Intérêt de la décision

Dans ce cas d’espèce, la période infractionnelle est d’un seul jour situé avant le 31 décembre 2010 et la loi du 28 avril 2010 ne pouvait donc être appliquée.

Il en irait autrement si l’activité non autorisée, commencée avant cette date, était toujours effectuée au 31 décembre 2010. C’est alors, conformément aux règles de l’application des lois dans le temps, la version de l’article 101 L.C. tel que modifié par cette loi qui s’applique pour toute la période infractionnelle.

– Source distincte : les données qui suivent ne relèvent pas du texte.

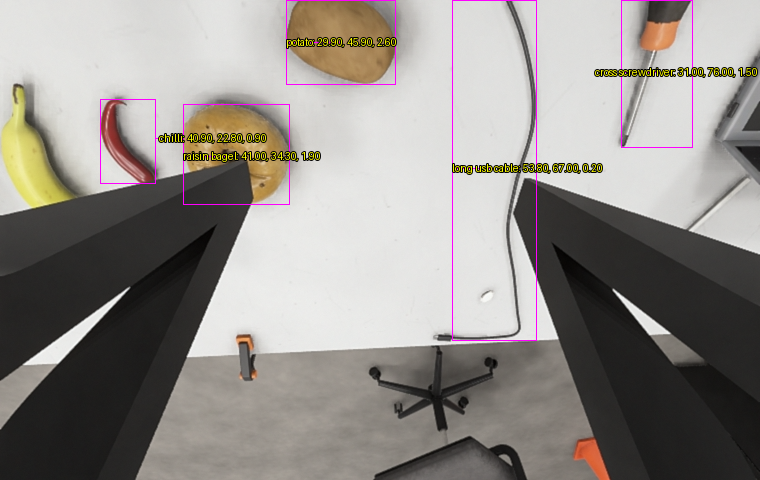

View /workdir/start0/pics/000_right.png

A cet égard, les conclusions du Ministère public précédant un arrêt de la Cour du 23 mai 2016 (R.G. S.14.0002.F, commenté par Terra Laboris pour socialEye) méritent d’être épinglées. Elles exposent en effet l’évolution des dispositions applicables à la reprise d’un travail non autorisé dans le cadre la loi du 9 août 1963. Ainsi, avant la loi du 18 octobre 1991 insérant un article 56 bis dans la loi du 9 août 1963, cette reprise mettait, selon la jurisprudence de la Cour, fin à la reconnaissance de l’état d’incapacité avec la conséquence que le droit aux indemnités ne pouvait à nouveau être accordé à l’assuré social qu’après l’introduction d’une nouvelle demande, qui ne pouvait être accueillie que si les conditions de stage étaient remplies. La loi du 18 octobre 1991 est venue tempérer les conséquences désastreuses de cette règle. Citant les travaux préparatoires de cette loi et la doctrine, ces conclusions considèrent que, dans l’hypothèse d’un travailleur étant toujours atteint d’une incapacité de travail supérieure à 50%, la cessation de l’activité lui permet de prétendre à l’octroi des indemnités sans nouvelle demande et sans devoir démontrer à nouveau le respect des conditions d’assurabilité.

L’arrêt du 23 mai 2016 se prononce sur la portée de la loi du 28 avril 2010 et ne donne donc pas d’éléments utiles quant à celle de la loi du 18 octobre 1991. Il reste que l’on peut peut-être trouver dans celle-ci une solution pour résoudre ce cas d’espèce aux conséquences particulièrement dommageables par rapport à l’infraction.

Précisons que plusieurs décisions des juges du fond sur l’évolution de la législation peuvent être consultées sur le site de Terra Laboris, et notamment un arrêt, commenté, de la cour du travail de Bruxelles du 5 avril 2012 (R.G. n° 2011/AB/690).